Over the course of the next few months, I made several attempts at cake pops and cake balls with varying success. The biggest issue I had came with dipping the cake in candy coating. Candy coating is a cocoa butter based dipping ingredient with a chocolate-like consistency (emphasis on the "like"). I hate this stuff. It's sickly sweet (and not in a good, chocolatey way, but in a bad artificial kind of way) with a thick, overly viscous texture. It's also extremely difficult to work with. Even thinning it down with shortening, vegetable oil or paramount crystals cannot make this product enjoyable to me. However, I seem to be in the minority when it comes to appreciation for candy coating as a tasty sweet treat. So I suck it up and continue to work with it for several of my projects.
I hadn't attempted cake pops in some time, but I got a sudden craving for cake this week, so I decided I was ready to try again. I went for cupcake pops this time.
Cake Stats:
Cake Pop: chocolate cake with cream cheese frosting, shaped into cupcakes and placed on sticks
Decoration: candy coating in light cocoa, pink, blue and purple with sprinkles (jimmies and non-pareils) and M&Ms (in dark pink and aqua)
I followed the basic method for making cupcake pops in Angie Dudley's book. The basic instructions can be found here on Bakerella.com.
Whenever I make chocolate cake, I only use one recipe. It's actually the one that's printed on the back of Hershey's unsweetened cocoa. It's also on the Hershey website here (minus the frosting). This cake is extremely moist with a rich, chocolatey flavor. It's the best chocolate cake recipe I've ever tried.
To achieve the cupcake shape for these pops, the bottom half of the cake ball is pressed in a miniature cookie cutter. Dudley recommends a 1 1/4" diameter flower shaped cutter (you can also use a fluted petit four cutter, but it is more difficult). My cutter came in a set of Wilton mini Easter cookie cutters, which may be tough to find year round. Luckily, the flower cutter is also available in the Wilton romantic mini cookie cutter set, which you can find at basically any Michael's store.
Based on the images in Dudley's book, it appears that she shapes the "cupcake" while holding the cookie cutter in one had and pressing the cake ball in with the other. Using this method, I found it rather difficult to get a nice mounded top for the "cupcake". Instead, after pressing the lower portion of cake into the cutter, I placed it on the table top (on a sheet of parchment) and basically flattened the remaining exposed cake with my palm to create a nice mound.

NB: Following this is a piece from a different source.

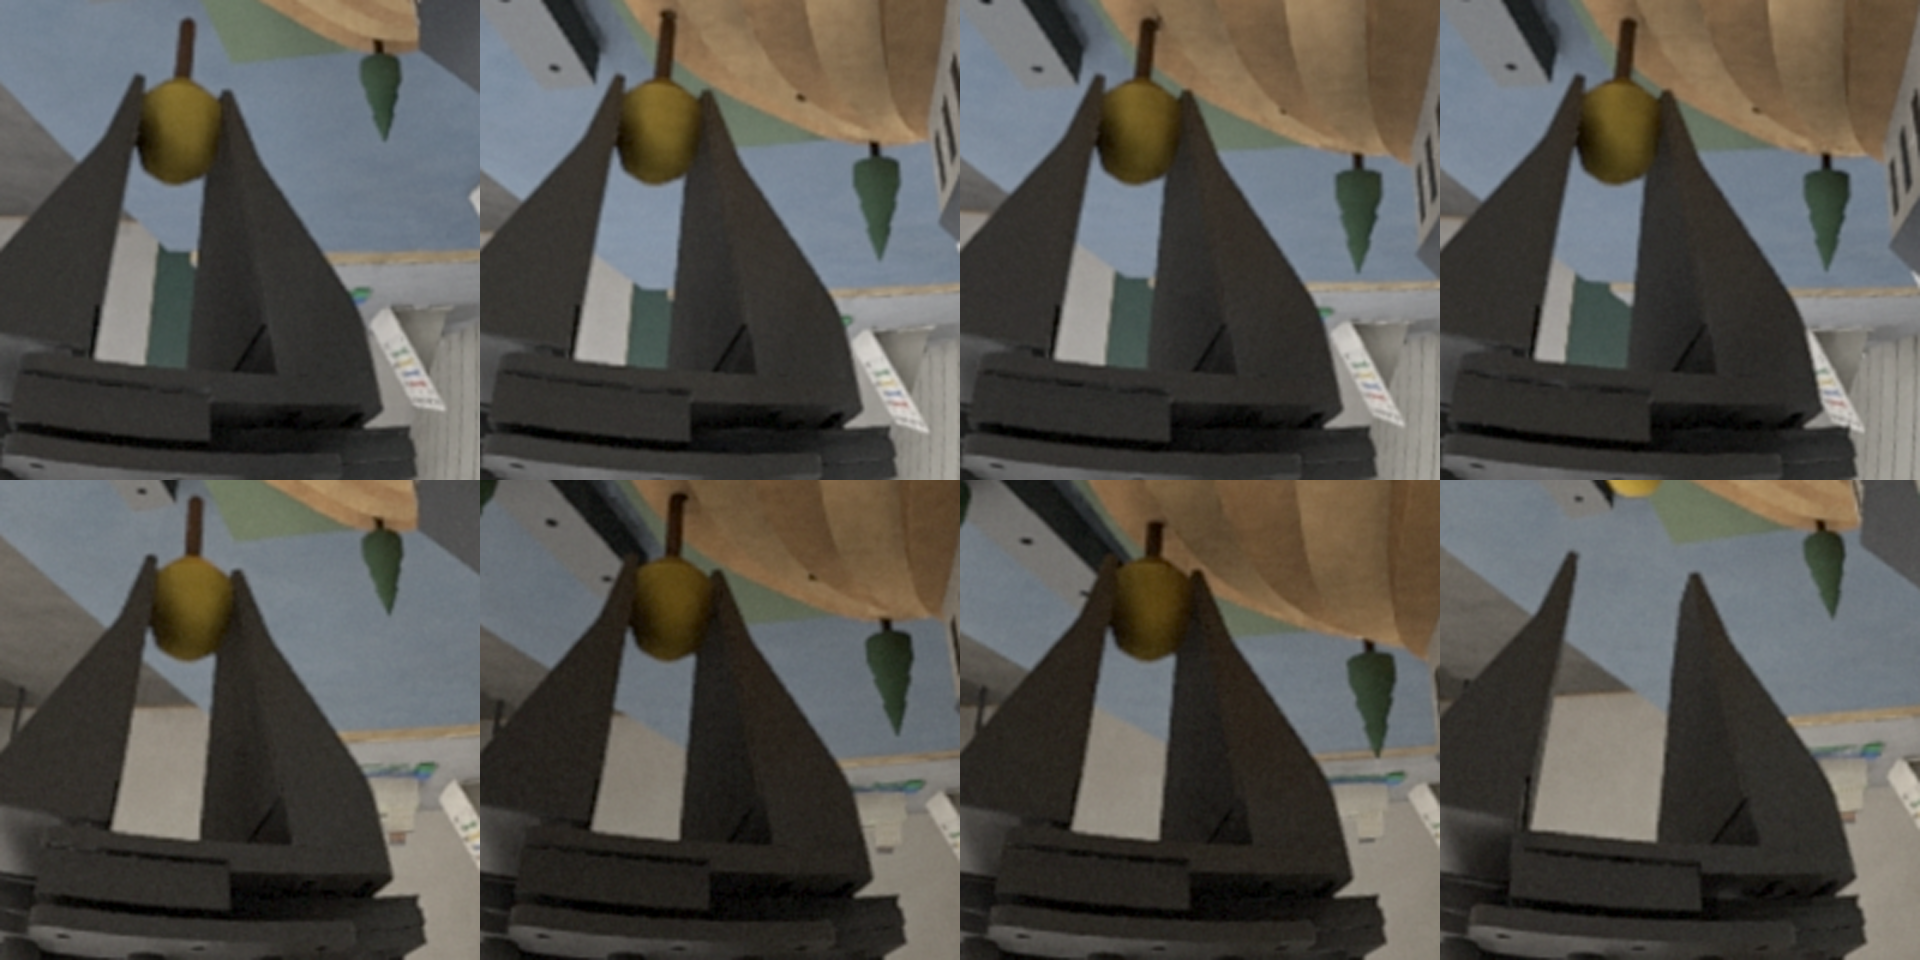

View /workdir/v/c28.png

Bottom Line: These cupcake pops are quite cute and fun to eat (I mean isn't anything on a stick more fun to eat? Wait, don't answer that). In terms of flavor, they aren't my favorite (see my diatribe on candy coating above), but their looks make up for it (partially).
Daily Monku: I made a stop at the M&Ms store in Times Square recently to buy some fun colored M&Ms for the cupcake pops, and I couldn't believe the horrible, tacky crap they sell there. Are you really going to buy an M&Ms bathrobe? And wear it with your M&Ms pajamas and M&Ms underwear? Are you going to drink from an M&Ms coffee mug (okay, I'll give you that one, maybe)? But dinner plates? Really? This store reeks of Affluenza.